El otro elemento de contexto con mucho peso es la familia del chico. Son judíos que han hecho todo lo posible por integrarse en el sueño americano y que en una escena se pasean en coche por un barrio rico contemplado y anhelando las casas en las que les gustaría vivir. En esa familia liberal a la que horripila el triunfo de Reagan y que ha sufrido en sus carnes el racismo, este asoma en forma de rechazo al amigo negro del hijo en la escuela pública (un personaje que tiene un papel muy relevante en la trama).

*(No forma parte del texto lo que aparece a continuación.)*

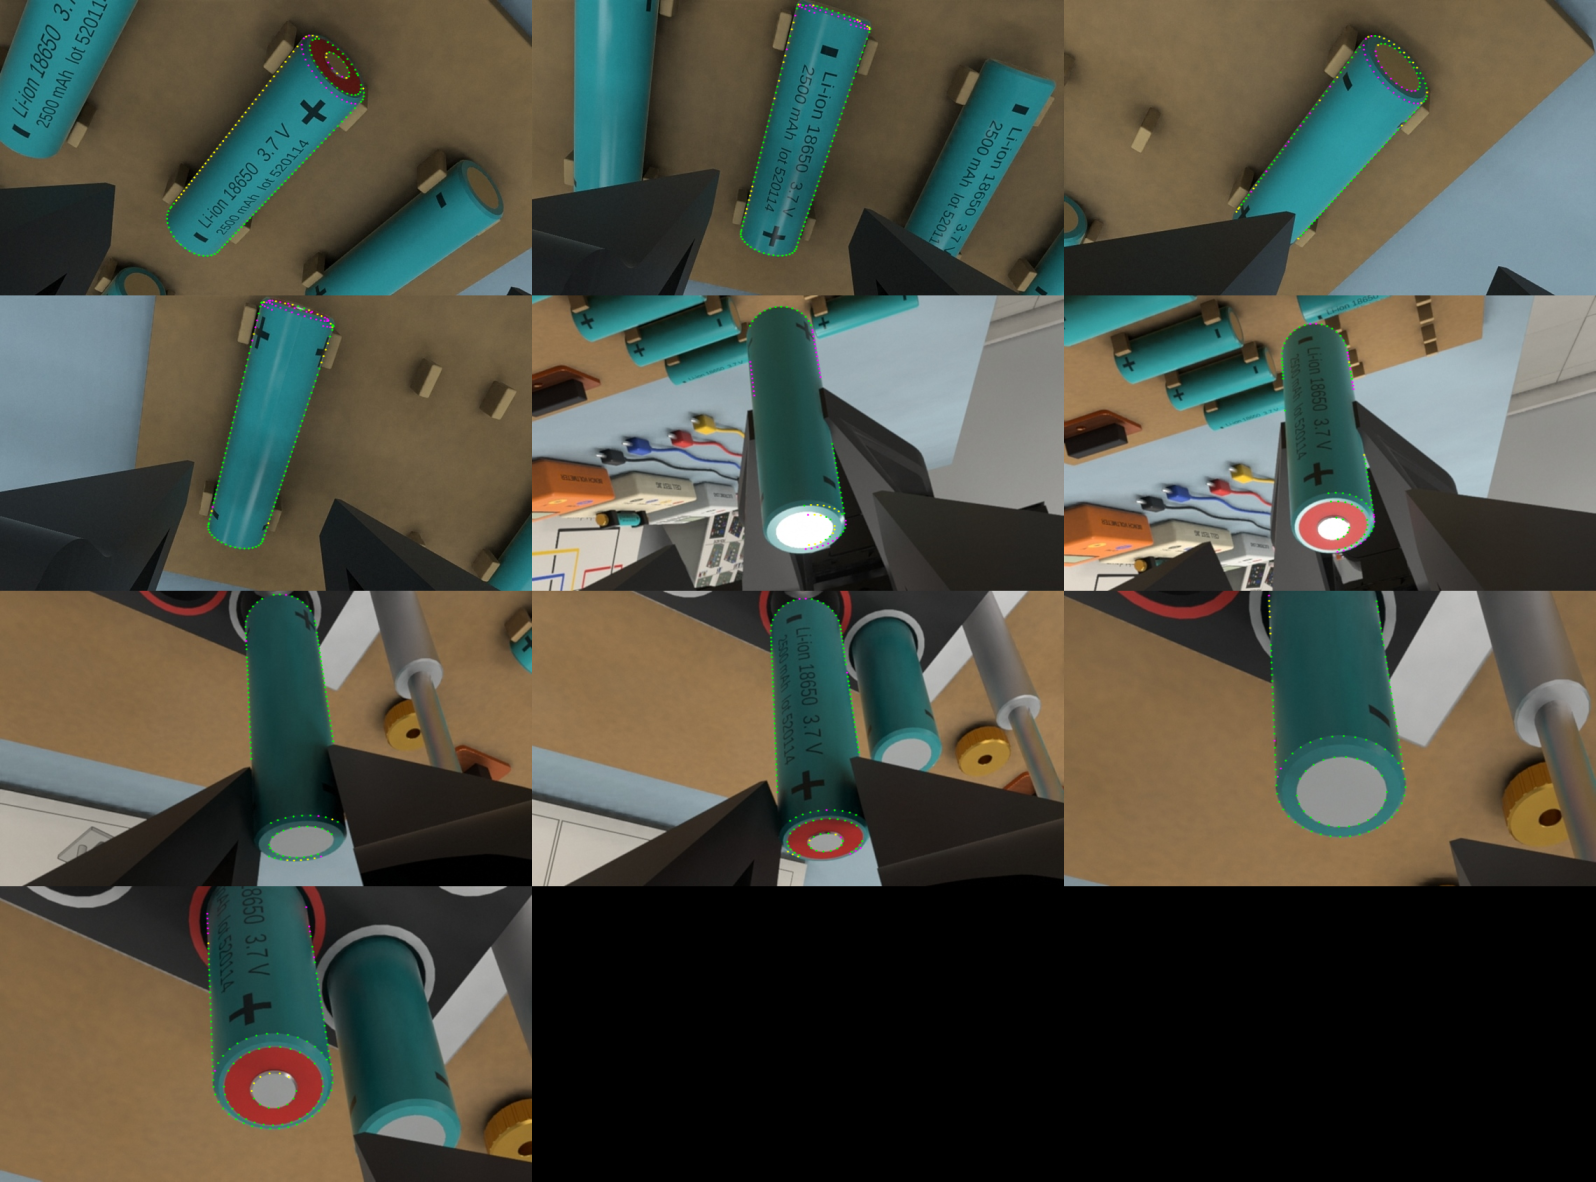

Este rechazo que tiene también un componente clasista, que conecta con la historia del padre del protagonista (Jeremy Strong, brillante en el papel), al que la familia de la madre (Anne Hathaway) siempre ha mirado por encima del hombro por su profesión de fontanero. Todos salvo el abuelo (un sobresaliente Anthony Hopkins), que se convierte en el referente moral y guía del chico. Su muerte será el primer aviso de que la vida adulta está llamando a la puerta. El definitivo abandono de la inocencia infantil se producirá en forma de una traición, una cobardía, que cierra la película y supone la asunción dolorosa de que el mundo no es perfecto y uno acaba renunciando a sus ideales más nobles. 

James Gray acierta al huir de toda tentativa de facilona sobrecarga nostálgica en la ambientación de época, que se apunta de forma solvente con unas pocas referencias musicales y cinematográficas. El resultado es una pequeña gran película que, sin ponerse nunca grandilocuente, retrata una época de cambios, construye un sugestivo microcosmos familiar y cuenta una potente historia de iniciación con evidentes tintes autobiográficos.